How bad is drug problem among youths in Nigeria?

The 2018 drug use report already paints a grim picture of what the drug situation in Nigeria is, with 14.4 percent drug prevalence as against the 5.6 percent global prevalence average. That confirms that we already have an extreme drug abuse situation on our hands as far back as 2018 or the preceding years. Let us also consider the 2021 World Drug Report by UNODC, which says that by 2030, Africa will be a hotbed of drug abuse. The report notes that Africa will experience “an increase in the number of people who use drugs in the next decade, merely as a result of population growth.” It is projected that the number of people using drugs will increase by 40 percent in Africa. When they say Africa, I want us to think of Nigeria, because Nigeria has one of the highest drug use prevalence rates in the world. The report also notes, inter alia, that: “Considering the age structure of the current population of Africa and its projection by 2030, the projected number of people who use drugs in the region could be concentrated mainly in the age groups 25–29 and 30–34.”

 

What is fueling this worrying data?

The prevalence of substance abuse among Nigerian youths is better understood against the backdrop of the pervading subculture that fuels the proclivity to ‘get high’. To ‘get high’ is an idiomatic expression which in its literal sense is an accurate definition of substance abuse, to wit, the consumption of psychoactive substances for recreational purposes. While alcohol remains the usual starter, marijuana is often the main course with the menu invariably including controlled drugs and other psychotropic substances such as the so-called club drugs like Rohypnol and cocaine, pharmaceutical opioids, especially Codeine and Tramadol and a farrago of New Psychoactive Substances (NPS) often infused with beverage or spirits. This pattern of habit, which has become an integral part of youth lifestyle, raises disturbing questions: Why do young people seem to have a poor grasp of the danger of substance abuse? Or are they just willfully reluctant to acknowledge that psychoactive substances are inimical to their wellbeing, including their mental health? At any rate, most of them have a casual view about drugs, licit or illicit.
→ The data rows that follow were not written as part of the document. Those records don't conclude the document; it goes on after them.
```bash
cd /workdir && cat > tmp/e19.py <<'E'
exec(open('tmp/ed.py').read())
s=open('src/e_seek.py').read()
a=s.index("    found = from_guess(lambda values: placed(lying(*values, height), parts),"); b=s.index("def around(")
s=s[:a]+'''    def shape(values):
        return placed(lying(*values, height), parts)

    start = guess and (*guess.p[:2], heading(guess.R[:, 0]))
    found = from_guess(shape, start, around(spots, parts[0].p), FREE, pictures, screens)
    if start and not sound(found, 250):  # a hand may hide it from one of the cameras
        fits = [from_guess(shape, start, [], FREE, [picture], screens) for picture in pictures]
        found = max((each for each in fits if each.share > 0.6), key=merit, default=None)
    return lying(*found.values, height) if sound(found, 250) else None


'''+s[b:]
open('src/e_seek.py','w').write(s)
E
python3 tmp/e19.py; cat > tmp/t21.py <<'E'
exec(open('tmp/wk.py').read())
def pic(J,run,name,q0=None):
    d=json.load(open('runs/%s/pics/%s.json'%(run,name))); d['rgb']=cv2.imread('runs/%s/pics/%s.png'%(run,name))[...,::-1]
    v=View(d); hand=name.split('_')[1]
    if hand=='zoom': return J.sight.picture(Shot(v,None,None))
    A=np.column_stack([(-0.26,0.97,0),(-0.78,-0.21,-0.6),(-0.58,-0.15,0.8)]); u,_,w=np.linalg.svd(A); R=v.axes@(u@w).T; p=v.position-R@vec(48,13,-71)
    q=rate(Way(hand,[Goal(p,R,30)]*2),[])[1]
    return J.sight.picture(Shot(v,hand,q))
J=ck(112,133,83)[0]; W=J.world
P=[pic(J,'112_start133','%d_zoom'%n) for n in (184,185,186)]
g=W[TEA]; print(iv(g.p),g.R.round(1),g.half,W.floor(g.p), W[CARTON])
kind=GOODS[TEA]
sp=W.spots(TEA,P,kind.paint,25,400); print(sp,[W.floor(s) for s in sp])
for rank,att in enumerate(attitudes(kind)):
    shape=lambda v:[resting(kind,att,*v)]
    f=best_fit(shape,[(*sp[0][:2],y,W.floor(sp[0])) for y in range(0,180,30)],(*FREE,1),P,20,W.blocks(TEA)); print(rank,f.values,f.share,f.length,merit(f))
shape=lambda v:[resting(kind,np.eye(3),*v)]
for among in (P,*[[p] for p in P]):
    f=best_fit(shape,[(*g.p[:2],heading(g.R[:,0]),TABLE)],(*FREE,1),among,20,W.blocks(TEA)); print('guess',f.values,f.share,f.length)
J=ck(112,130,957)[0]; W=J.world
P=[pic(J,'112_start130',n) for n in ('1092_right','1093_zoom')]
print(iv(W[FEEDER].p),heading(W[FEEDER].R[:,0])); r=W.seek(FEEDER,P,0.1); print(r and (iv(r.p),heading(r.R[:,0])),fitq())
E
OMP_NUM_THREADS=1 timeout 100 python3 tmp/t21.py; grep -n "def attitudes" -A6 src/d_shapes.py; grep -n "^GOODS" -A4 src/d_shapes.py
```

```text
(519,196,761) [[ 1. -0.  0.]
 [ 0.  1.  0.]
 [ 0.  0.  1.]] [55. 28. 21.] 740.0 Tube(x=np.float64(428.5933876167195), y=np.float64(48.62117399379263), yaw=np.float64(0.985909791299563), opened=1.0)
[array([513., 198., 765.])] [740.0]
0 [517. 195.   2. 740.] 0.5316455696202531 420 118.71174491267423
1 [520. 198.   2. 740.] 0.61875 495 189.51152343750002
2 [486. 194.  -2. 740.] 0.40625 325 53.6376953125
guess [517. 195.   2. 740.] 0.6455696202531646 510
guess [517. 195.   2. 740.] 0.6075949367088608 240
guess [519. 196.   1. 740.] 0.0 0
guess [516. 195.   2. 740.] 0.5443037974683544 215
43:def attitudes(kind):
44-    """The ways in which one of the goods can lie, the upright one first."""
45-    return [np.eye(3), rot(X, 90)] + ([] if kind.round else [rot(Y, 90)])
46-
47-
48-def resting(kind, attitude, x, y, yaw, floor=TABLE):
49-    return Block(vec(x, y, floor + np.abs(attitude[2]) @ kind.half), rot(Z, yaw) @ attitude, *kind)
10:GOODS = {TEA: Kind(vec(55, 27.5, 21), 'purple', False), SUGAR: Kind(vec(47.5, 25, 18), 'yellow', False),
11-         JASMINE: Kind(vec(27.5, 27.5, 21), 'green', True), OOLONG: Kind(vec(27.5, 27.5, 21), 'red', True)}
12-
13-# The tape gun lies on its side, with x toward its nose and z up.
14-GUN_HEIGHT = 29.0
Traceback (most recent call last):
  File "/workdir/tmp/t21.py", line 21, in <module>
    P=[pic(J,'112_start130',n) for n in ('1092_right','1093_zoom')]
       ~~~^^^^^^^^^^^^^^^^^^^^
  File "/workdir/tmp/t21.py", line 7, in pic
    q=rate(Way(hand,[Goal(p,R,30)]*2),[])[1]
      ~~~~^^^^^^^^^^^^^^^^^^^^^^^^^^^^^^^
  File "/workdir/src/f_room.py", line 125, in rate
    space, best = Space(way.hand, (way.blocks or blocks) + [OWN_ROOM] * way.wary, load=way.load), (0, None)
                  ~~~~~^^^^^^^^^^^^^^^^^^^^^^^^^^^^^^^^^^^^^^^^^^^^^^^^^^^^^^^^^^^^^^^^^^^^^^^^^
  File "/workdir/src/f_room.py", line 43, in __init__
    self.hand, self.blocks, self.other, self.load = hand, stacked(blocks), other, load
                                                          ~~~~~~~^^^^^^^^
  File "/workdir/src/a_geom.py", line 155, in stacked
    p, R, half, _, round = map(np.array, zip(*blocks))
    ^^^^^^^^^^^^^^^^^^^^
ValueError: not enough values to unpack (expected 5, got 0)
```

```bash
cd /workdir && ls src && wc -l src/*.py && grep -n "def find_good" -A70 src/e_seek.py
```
This is a fact amplified by the World Drug Report 2021, which noted, inter alia, that: ‘the percentage of adolescents who perceive cannabis as harmful has dropped by as much as 40 percent, despite the evidence linking regular use to health problems, particularly in young people’. In the pseudo-reality world of some young people, it is normal, it is cool, it is fun to get high. This mindset is one of the underlying factors that drive their cognitive and behavioural disposition to the abuse of psychotropic substances. There is correlation between constructed reality about getting intoxicated and the actual abuse of substance by young people. The dynamics of substance abuse among youths is complex and constantly changing.

 

How well is NDLEA taming this?

With the benefit of over 34 years of drug law enforcement, NDLEA has empirical perspectives on the typology and patterns of substance abuse among young Nigerians. Let me highlight just three of the patterns. Cannabis: Cannabis sativa is the most abused substance worldwide. But in Nigeria, there is an extra dimension. It is the country with the highest number of cannabis users, the majority of whom―not surprisingly―are youths. Cannabis constitutes over 70 per cent of the 7.6 million kilograms of assorted drugs seized by NDLEA from 2021 to date. Grown locally, it is the most trafficked psychoactive substance across the country and is easily available to young people on the street. However, if we fixate on those who smoke the dried leaves and flowers of the plant, known variously as Marijuana, weed or pot, then we run the risk of underestimating the enormity of abuse of the psychotropic plant, because, in recent time, there has been an increasing number of non-smokers who consume cannabis as herbal drinks, of which the most popular one is Monkeytail, which is cannabis―seeds, leaves, stems and roots―soaked in local gin and hawked on the street by herbal mixers.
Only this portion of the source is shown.